Here's a picture of the town where they lived. New Waterford. It's a night bright with the moon. Imagine you are looking down from the height of a church steeple, onto the vivid gradations of light and shadow that make the picture. A small mining town near cutaway cliffs that curve over narrow rock beaches below, where the silver sea rolls and rolls, flattering the moon. Not many trees, thin grass. The silhouette of a colliery, iron tower against a slim pewter sky with cables and supports sloping at forty-five-degree angles to the ground. Railway tracks that stretch only a short distance from the base of a gorgeous high slant of glinting coal, toward an archway in the earth where the tracks slope in and down and disappear. And spreading away from the collieries and coal heaps are the peaked roofs of the miners' houses built row on row by the coal company. Company houses. Company town.

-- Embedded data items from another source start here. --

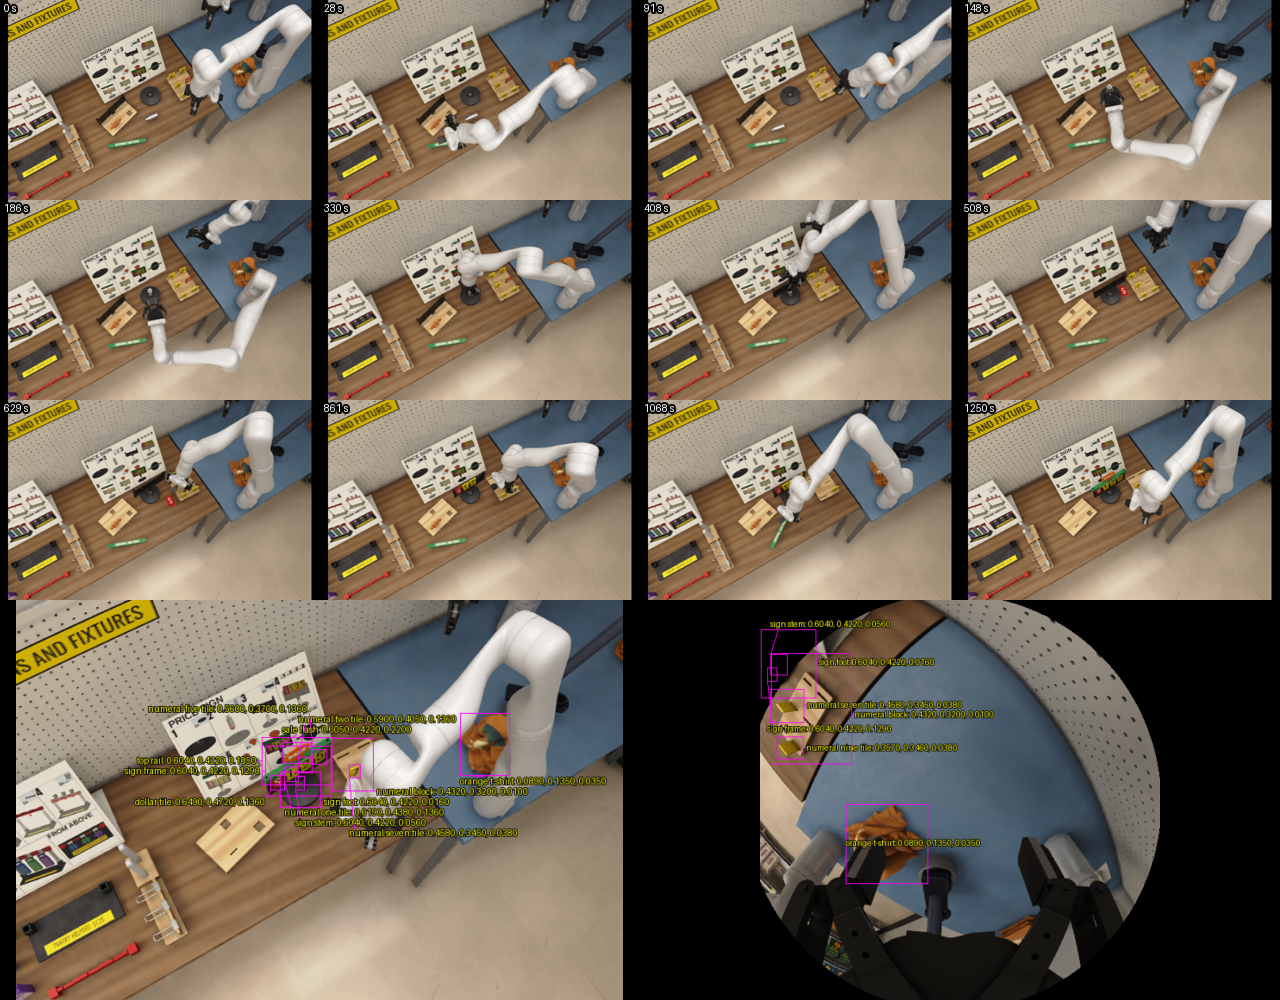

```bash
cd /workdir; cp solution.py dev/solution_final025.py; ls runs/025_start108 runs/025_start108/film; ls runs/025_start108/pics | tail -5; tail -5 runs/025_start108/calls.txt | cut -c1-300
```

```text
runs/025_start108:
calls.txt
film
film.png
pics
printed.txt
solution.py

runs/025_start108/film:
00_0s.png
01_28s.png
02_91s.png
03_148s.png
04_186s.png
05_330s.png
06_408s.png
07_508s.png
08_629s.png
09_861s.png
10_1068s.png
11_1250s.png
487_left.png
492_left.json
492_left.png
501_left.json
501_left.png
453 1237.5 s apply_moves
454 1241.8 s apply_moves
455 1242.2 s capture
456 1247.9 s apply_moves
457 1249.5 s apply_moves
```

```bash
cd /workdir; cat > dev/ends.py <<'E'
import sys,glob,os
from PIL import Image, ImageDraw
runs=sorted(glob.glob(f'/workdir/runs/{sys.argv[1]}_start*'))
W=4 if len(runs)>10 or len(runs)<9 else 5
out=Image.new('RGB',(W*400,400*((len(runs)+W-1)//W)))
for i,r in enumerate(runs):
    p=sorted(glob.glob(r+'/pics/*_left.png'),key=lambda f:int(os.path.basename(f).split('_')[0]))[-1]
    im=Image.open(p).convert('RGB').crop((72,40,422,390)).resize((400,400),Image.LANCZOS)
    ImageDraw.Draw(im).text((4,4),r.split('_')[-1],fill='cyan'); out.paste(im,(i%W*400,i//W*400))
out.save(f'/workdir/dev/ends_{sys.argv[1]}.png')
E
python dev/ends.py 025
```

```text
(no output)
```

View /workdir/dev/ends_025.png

Look down over the street where they lived. Water Street. An avenue of packed dust and scattered stones that leads out past the edge of town to where the wide, keeling graveyard overlooks the ocean. That sighing sound is just the sea.
Here's a picture of their house as it was then. White, wood frame with the covered veranda. It's big compared to the miners' houses. There's a piano in the front room. In the back is the kitchen where Mumma died.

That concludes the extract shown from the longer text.